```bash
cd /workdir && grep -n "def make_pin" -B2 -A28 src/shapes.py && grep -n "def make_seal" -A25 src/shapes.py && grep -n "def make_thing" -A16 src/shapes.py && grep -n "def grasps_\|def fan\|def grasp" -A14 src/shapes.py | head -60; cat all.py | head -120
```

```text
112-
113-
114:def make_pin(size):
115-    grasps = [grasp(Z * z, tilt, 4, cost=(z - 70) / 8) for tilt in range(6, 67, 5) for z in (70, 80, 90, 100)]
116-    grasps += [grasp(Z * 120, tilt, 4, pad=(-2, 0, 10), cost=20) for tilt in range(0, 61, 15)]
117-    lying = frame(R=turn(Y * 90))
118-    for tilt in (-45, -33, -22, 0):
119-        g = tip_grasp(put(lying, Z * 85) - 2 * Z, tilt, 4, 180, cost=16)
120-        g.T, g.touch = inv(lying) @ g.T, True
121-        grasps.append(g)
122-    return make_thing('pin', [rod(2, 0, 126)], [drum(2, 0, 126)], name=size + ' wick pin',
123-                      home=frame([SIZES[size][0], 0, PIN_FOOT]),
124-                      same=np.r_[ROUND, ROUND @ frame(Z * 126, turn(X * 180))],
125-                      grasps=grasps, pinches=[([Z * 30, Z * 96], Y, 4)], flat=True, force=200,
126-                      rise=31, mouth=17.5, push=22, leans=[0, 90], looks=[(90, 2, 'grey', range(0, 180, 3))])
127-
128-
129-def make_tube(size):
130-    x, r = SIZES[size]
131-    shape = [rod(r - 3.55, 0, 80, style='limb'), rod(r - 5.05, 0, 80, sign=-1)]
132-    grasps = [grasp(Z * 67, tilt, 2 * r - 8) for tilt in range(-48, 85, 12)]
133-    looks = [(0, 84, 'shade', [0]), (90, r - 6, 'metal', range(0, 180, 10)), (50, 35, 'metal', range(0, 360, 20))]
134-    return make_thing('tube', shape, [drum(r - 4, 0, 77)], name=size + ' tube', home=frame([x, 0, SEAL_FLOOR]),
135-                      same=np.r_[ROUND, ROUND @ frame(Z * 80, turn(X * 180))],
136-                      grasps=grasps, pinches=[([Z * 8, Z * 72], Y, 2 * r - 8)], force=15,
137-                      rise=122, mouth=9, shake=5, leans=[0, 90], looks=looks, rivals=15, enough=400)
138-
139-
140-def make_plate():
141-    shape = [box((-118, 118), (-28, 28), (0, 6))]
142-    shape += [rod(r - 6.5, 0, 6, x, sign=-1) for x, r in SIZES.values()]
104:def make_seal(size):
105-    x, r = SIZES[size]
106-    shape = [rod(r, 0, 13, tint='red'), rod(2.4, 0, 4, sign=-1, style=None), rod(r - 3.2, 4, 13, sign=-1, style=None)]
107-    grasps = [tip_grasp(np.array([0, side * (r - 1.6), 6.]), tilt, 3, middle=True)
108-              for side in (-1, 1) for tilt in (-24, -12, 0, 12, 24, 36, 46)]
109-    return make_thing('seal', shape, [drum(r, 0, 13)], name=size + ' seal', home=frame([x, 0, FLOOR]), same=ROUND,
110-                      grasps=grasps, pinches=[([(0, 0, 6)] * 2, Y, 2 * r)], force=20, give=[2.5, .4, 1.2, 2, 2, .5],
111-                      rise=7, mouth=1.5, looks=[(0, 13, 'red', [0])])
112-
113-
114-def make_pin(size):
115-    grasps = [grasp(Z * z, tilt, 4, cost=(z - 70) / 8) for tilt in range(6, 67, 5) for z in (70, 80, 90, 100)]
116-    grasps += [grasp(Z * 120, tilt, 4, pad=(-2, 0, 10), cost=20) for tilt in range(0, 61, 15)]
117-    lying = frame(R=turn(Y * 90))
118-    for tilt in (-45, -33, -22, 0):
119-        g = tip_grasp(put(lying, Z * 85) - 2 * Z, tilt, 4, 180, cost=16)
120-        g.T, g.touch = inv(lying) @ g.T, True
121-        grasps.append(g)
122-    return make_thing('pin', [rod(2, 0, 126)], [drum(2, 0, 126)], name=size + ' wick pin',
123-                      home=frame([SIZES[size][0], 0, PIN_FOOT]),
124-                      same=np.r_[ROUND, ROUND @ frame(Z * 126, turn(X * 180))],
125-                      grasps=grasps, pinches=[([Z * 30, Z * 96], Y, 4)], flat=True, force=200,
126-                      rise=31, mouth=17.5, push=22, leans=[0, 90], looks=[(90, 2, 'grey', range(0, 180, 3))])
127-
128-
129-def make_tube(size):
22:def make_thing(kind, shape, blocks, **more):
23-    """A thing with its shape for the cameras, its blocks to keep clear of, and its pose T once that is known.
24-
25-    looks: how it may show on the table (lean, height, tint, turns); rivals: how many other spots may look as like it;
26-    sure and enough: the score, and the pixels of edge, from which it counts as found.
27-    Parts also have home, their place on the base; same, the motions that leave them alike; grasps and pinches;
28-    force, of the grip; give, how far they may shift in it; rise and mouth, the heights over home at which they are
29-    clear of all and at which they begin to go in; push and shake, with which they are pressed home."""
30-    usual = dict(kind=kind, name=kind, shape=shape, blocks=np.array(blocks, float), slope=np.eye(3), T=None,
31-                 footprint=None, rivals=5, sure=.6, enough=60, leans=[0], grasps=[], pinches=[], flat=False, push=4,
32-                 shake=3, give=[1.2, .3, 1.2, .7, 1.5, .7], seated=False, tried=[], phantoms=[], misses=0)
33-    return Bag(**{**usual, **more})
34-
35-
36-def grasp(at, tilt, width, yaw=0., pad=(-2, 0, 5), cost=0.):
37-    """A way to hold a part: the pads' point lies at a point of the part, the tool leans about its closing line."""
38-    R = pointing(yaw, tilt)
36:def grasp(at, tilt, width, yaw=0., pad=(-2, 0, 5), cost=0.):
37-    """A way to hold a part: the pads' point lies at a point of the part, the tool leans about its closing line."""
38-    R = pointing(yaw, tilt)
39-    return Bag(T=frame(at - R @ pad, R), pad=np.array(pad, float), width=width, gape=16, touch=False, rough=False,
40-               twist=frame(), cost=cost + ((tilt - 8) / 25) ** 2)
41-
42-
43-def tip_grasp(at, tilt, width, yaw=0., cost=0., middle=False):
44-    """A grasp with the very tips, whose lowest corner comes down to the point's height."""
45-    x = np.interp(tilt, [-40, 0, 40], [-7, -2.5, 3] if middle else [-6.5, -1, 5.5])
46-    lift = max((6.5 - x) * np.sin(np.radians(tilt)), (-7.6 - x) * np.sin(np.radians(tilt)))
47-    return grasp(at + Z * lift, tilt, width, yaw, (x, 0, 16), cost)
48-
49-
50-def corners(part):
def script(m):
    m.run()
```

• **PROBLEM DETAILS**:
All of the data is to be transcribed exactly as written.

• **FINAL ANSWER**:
```bash
cd /workdir && grep -n "def make_pin" -B2 -A28 src/shapes.py && grep -n "def make_seal" -A25 src/shapes.py && grep -n "def make_thing" -A16 src/shapes.py && grep -n "def grasps_\|def fan\|def grasp" -A14 src/shapes.py | head -60; cat all.py | head -120
```

```text
112-
113-
114:def make_pin(size):
115-    grasps = [grasp(Z * z, tilt, 4, cost=(z - 70) / 8) for tilt in range(6, 67, 5) for z in (70, 80, 90, 100)]
116-    grasps += [grasp(Z * 120, tilt, 4, pad=(-2, 0, 10), cost=20) for tilt in range(0, 61, 15)]
117-    lying = frame(R=turn(Y * 90))
118-    for tilt in (-45, -33, -22, 0):
119-        g = tip_grasp(put(lying, Z * 85) - 2 * Z, tilt, 4, 180, cost=16)
120-        g.T, g.touch = inv(lying) @ g.T, True
121-        grasps.append(g)
122-    return make_thing('pin', [rod(2, 0, 126)], [drum(2, 0, 126)], name=size + ' wick pin',
123-                      home=frame([SIZES[size][0], 0, PIN_FOOT]),
124-                      same=np.r_[ROUND, ROUND @ frame(Z * 126, turn(X * 180))],
125-                      grasps=grasps, pinches=[([Z * 30, Z * 96], Y, 4)], flat=True, force=200,
126-                      rise=31, mouth=17.5, push=22, leans=[0, 90], looks=[(90, 2, 'grey', range(0, 180, 3))])
127-
128-
129-def make_tube(size):
130-    x, r = SIZES[size]
131-    shape = [rod(r - 3.55, 0, 80, style='limb'), rod(r - 5.05, 0, 80, sign=-1)]
132-    grasps = [grasp(Z * 67, tilt, 2 * r - 8) for tilt in range(-48, 85, 12)]
133-    looks = [(0, 84, 'shade', [0]), (90, r - 6, 'metal', range(0, 180, 10)), (50, 35, 'metal', range(0, 360, 20))]
134-    return make_thing('tube', shape, [drum(r - 4, 0, 77)], name=size + ' tube', home=frame([x, 0, SEAL_FLOOR]),
135-                      same=np.r_[ROUND, ROUND @ frame(Z * 80, turn(X * 180))],
136-                      grasps=grasps, pinches=[([Z * 8, Z * 72], Y, 2 * r - 8)], force=15,
137-                      rise=122, mouth=9, shake=5, leans=[0, 90], looks=looks, rivals=15, enough=400)
138-
139-
140-def make_plate():
141-    shape = [box((-118, 118), (-28, 28), (0, 6))]
142-    shape += [rod(r - 6.5, 0, 6, x, sign=-1) for x, r in SIZES.values()]
104:def make_seal(size):
105-    x, r = SIZES[size]
106-    shape = [rod(r, 0, 13, tint='red'), rod(2.4, 0, 4, sign=-1, style=None), rod(r - 3.2, 4, 13, sign=-1, style=None)]
107-    grasps = [tip_grasp(np.array([0, side * (r - 1.6), 6.]), tilt, 3, middle=True)
108-              for side in (-1, 1) for tilt in (-24, -12, 0, 12, 24, 36, 46)]
109-    return make_thing('seal', shape, [drum(r, 0, 13)], name=size + ' seal', home=frame([x, 0, FLOOR]), same=ROUND,
110-                      grasps=grasps, pinches=[([(0, 0, 6)] * 2, Y, 2 * r)], force=20, give=[2.5, .4, 1.2, 2, 2, .5],
111-                      rise=7, mouth=1.5, looks=[(0, 13, 'red', [0])])
112-
113-
114-def make_pin(size):
115-    grasps = [grasp(Z * z, tilt, 4, cost=(z - 70) / 8) for tilt in range(6, 67, 5) for z in (70, 80, 90, 100)]
116-    grasps += [grasp(Z * 120, tilt, 4, pad=(-2, 0, 10), cost=20) for tilt in range(0, 61, 15)]
117-    lying = frame(R=turn(Y * 90))
118-    for tilt in (-45, -33, -22, 0):
119-        g = tip_grasp(put(lying, Z * 85) - 2 * Z, tilt, 4, 180, cost=16)
120-        g.T, g.touch = inv(lying) @ g.T, True
121-        grasps.append(g)
122-    return make_thing('pin', [rod(2, 0, 126)], [drum(2, 0, 126)], name=size + ' wick pin',
123-                      home=frame([SIZES[size][0], 0, PIN_FOOT]),
124-                      same=np.r_[ROUND, ROUND @ frame(Z * 126, turn(X * 180))],
125-                      grasps=grasps, pinches=[([Z * 30, Z * 96], Y, 4)], flat=True, force=200,
126-                      rise=31, mouth=17.5, push=22, leans=[0, 90], looks=[(90, 2, 'grey', range(0, 180, 3))])
127-
128-
129-def make_tube(size):
22:def make_thing(kind, shape, blocks, **more):
23-    """A thing with its shape for the cameras, its blocks to keep clear of, and its pose T once that is known.
24-
25-    looks: how it may show on the table (lean, height, tint, turns); rivals: how many other spots may look as like it;
26-    sure and enough: the score, and the pixels of edge, from which it counts as found.
27-    Parts also have home, their place on the base; same, the motions that leave them alike; grasps and pinches;
28-    force, of the grip; give, how far they may shift in it; rise and mouth, the heights over home at which they are
29-    clear of all and at which they begin to go in; push and shake, with which they are pressed home."""
30-    usual = dict(kind=kind, name=kind, shape=shape, blocks=np.array(blocks, float), slope=np.eye(3), T=None,
31-                 footprint=None, rivals=5, sure=.6, enough=60, leans=[0], grasps=[], pinches=[], flat=False, push=4,
32-                 shake=3, give=[1.2, .3, 1.2, .7, 1.5, .7], seated=False, tried=[], phantoms=[], misses=0)
33-    return Bag(**{**usual, **more})
34-
35-
36-def grasp(at, tilt, width, yaw=0., pad=(-2, 0, 5), cost=0.):
37-    """A way to hold a part: the pads' point lies at a point of the part, the tool leans about its closing line."""
38-    R = pointing(yaw, tilt)
36:def grasp(at, tilt, width, yaw=0., pad=(-2, 0, 5), cost=0.):
37-    """A way to hold a part: the pads' point lies at a point of the part, the tool leans about its closing line."""
38-    R = pointing(yaw, tilt)
39-    return Bag(T=frame(at - R @ pad, R), pad=np.array(pad, float), width=width, gape=16, touch=False, rough=False,
40-               twist=frame(), cost=cost + ((tilt - 8) / 25) ** 2)
41-
42-
43-def tip_grasp(at, tilt, width, yaw=0., cost=0., middle=False):
44-    """A grasp with the very tips, whose lowest corner comes down to the point's height."""
45-    x = np.interp(tilt, [-40, 0, 40], [-7, -2.5, 3] if middle else [-6.5, -1, 5.5])
46-    lift = max((6.5 - x) * np.sin(np.radians(tilt)), (-7.6 - x) * np.sin(np.radians(tilt)))
47-    return grasp(at + Z * lift, tilt, width, yaw, (x, 0, 16), cost)
48-
49-
50-def corners(part):
def script(m):
    m.run()
```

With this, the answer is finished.